Monday 29 July 2013

On ablism and (a moment of) passing privilege

Sitting behind a table, being a door bitch for a night at a local queer poetry reading; I am severed from my wheelchair-by ‘choice’ mostly. I want to hold my girlfriend’s hand and snuggle into her while we wait for the stragglers coming in off the cold Melbourne street and my chair is too big to fit behind here, beside her. So we sit and we smooch, feeling like the queer ambassadors in my rainbow thermals, signalling our pride and our sexuality when our kisses arent. She (my chair) who is yet to acquire a name has been parked within view over the other side of the room; the place is not full enough/or no one is drunk enough to try and sit in her.


I am not aware of my passing yet, I am all too aware of my girlfriend’s hand on my thigh through my jeans and my racing heart every time…someone steps through the door and approaches our table.
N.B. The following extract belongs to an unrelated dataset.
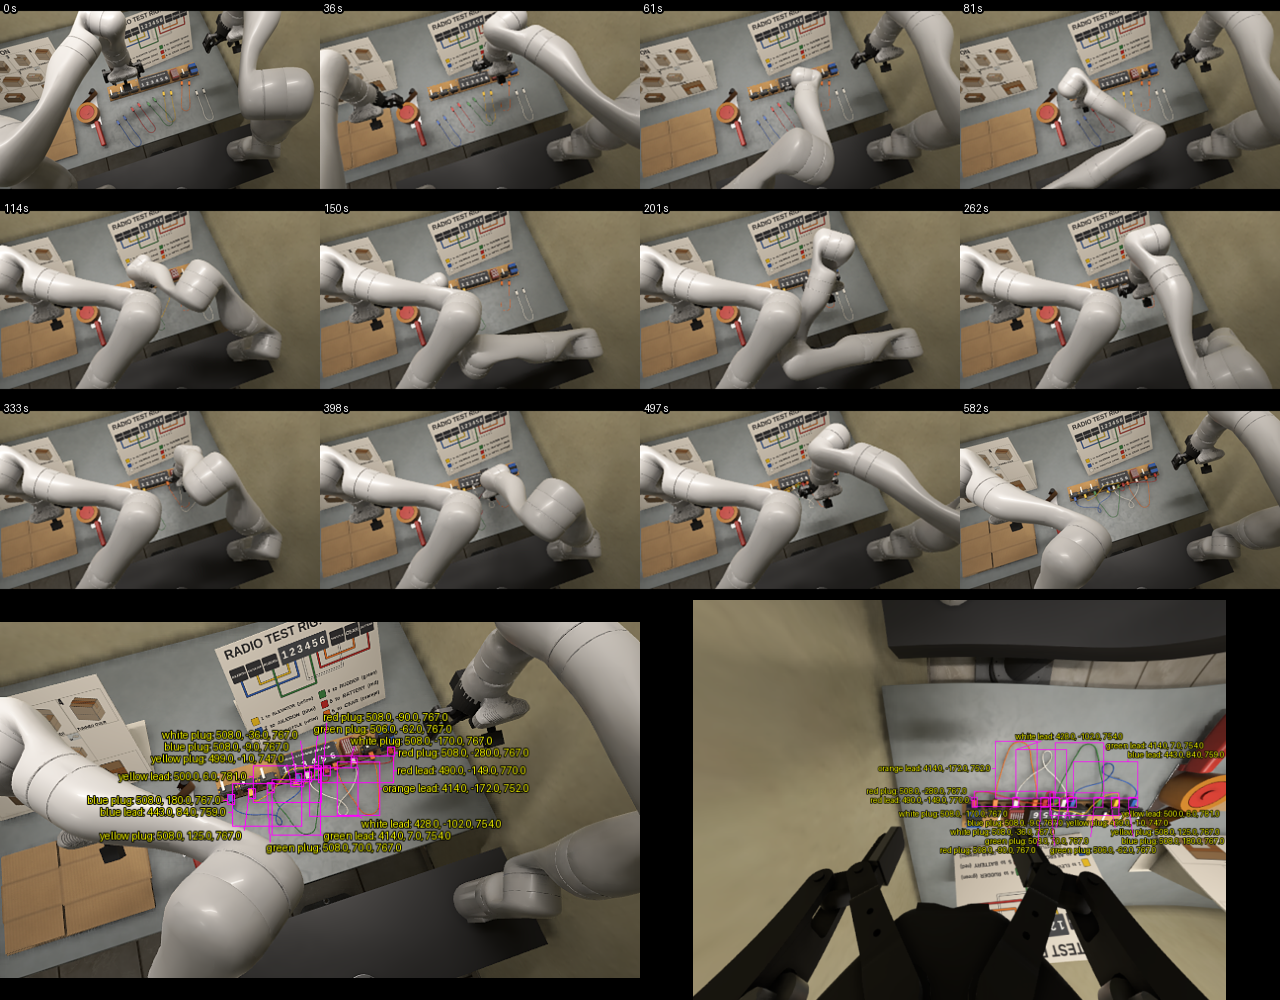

You see I am really bad at maths. Terrible. I didn’t even pass year 10. It is an extension of my dyslexia I think, I cannot hold a number or a word in my mind for more than a second to see what it looks like and what it wants me to do with it, how to write it down, it swims in my head, it jumbles, grows hazy and is gone before it has even reached my fingers. All this gets worse with pressure and tonight the pressure is on. Or it was on until my girlfriend saw my anxiety and came and rescued me. There are moments tonight when I try (to prove to her im not ‘stupid’? to fight against my impairment?) to handle the next customer, and she holds my sweaty hand and I deduct 12 from 20, slowly. A man comes in late and seeing my face he gives me a $2 coin, and it is now that I am aware that I am passing as normative. Usually, with my crippledom on show, in my chair, if this situation were happening to me I’d be thinking ‘’ok now jack, you are just re-enforcing a stereotype that all people with disabilities are not intelligent, get it together’’. Now, he probably thinks I just don’t want to have to search in my box for change, so he smiles and says ‘’here’’ and I know am passing. I am not this ‘thing’, fighting against or for anything. I have left my minority behind and I am just like him. Well minus the cock and plus a woman.